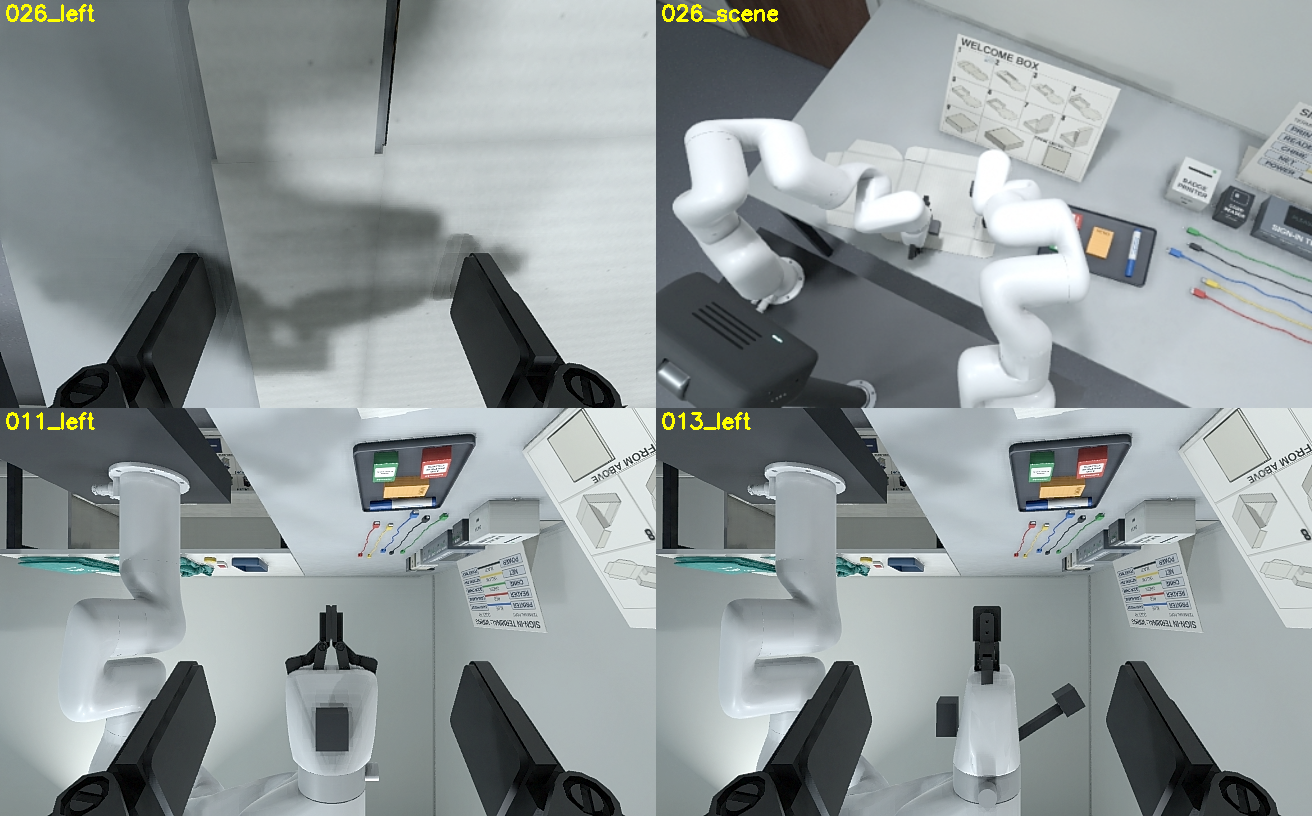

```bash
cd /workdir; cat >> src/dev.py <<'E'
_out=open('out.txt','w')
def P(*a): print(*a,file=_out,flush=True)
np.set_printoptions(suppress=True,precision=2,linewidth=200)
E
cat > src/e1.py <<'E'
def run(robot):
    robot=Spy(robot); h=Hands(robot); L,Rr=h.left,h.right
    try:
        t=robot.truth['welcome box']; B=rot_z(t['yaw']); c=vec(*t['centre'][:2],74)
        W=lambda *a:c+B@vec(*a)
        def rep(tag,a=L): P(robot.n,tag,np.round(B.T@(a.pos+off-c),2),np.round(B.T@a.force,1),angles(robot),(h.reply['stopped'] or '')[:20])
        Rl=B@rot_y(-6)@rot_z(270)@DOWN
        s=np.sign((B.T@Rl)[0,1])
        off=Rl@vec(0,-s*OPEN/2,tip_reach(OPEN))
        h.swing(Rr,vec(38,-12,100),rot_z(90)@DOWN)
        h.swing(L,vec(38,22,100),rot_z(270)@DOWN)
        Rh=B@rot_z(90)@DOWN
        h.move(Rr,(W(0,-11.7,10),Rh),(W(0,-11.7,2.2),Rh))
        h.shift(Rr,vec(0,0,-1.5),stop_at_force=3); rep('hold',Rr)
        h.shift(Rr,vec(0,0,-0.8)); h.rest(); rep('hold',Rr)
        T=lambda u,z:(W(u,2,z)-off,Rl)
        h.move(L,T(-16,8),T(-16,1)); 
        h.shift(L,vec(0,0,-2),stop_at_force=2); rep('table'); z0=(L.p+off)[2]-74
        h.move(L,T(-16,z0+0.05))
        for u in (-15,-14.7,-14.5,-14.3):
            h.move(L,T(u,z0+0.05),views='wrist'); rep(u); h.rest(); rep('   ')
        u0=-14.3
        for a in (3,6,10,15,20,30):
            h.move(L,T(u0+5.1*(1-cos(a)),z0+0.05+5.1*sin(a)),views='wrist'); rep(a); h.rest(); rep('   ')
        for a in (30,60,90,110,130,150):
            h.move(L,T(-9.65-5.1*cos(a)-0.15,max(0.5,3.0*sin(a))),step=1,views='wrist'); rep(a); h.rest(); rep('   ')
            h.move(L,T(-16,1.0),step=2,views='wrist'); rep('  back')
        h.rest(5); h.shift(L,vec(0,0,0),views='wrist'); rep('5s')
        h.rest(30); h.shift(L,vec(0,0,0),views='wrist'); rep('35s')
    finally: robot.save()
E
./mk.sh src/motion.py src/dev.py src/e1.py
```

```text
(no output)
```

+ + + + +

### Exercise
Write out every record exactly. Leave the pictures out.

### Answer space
```bash
cd /workdir; cat >> src/dev.py <<'E'
_out=open('out.txt','w')
def P(*a): print(*a,file=_out,flush=True)
np.set_printoptions(suppress=True,precision=2,linewidth=200)
E
cat > src/e1.py <<'E'
def run(robot):
    robot=Spy(robot); h=Hands(robot); L,Rr=h.left,h.right
    try:
        t=robot.truth['welcome box']; B=rot_z(t['yaw']); c=vec(*t['centre'][:2],74)
        W=lambda *a:c+B@vec(*a)
        def rep(tag,a=L): P(robot.n,tag,np.round(B.T@(a.pos+off-c),2),np.round(B.T@a.force,1),angles(robot),(h.reply['stopped'] or '')[:20])
        Rl=B@rot_y(-6)@rot_z(270)@DOWN
        s=np.sign((B.T@Rl)[0,1])
        off=Rl@vec(0,-s*OPEN/2,tip_reach(OPEN))
        h.swing(Rr,vec(38,-12,100),rot_z(90)@DOWN)
        h.swing(L,vec(38,22,100),rot_z(270)@DOWN)
        Rh=B@rot_z(90)@DOWN
        h.move(Rr,(W(0,-11.7,10),Rh),(W(0,-11.7,2.2),Rh))
        h.shift(Rr,vec(0,0,-1.5),stop_at_force=3); rep('hold',Rr)
        h.shift(Rr,vec(0,0,-0.8)); h.rest(); rep('hold',Rr)
        T=lambda u,z:(W(u,2,z)-off,Rl)
        h.move(L,T(-16,8),T(-16,1)); 
        h.shift(L,vec(0,0,-2),stop_at_force=2); rep('table'); z0=(L.p+off)[2]-74
        h.move(L,T(-16,z0+0.05))
        for u in (-15,-14.7,-14.5,-14.3):
            h.move(L,T(u,z0+0.05),views='wrist'); rep(u); h.rest(); rep('   ')
        u0=-14.3
        for a in (3,6,10,15,20,30):
            h.move(L,T(u0+5.1*(1-cos(a)),z0+0.05+5.1*sin(a)),views='wrist'); rep(a); h.rest(); rep('   ')
        for a in (30,60,90,110,130,150):
            h.move(L,T(-9.65-5.1*cos(a)-0.15,max(0.5,3.0*sin(a))),step=1,views='wrist'); rep(a); h.rest(); rep('   ')
            h.move(L,T(-16,1.0),step=2,views='wrist'); rep('  back')
        h.rest(5); h.shift(L,vec(0,0,0),views='wrist'); rep('5s')
        h.rest(30); h.shift(L,vec(0,0,0),views='wrist'); rep('35s')
    finally: robot.save()
E
./mk.sh src/motion.py src/dev.py src/e1.py
```

```text
(no output)
```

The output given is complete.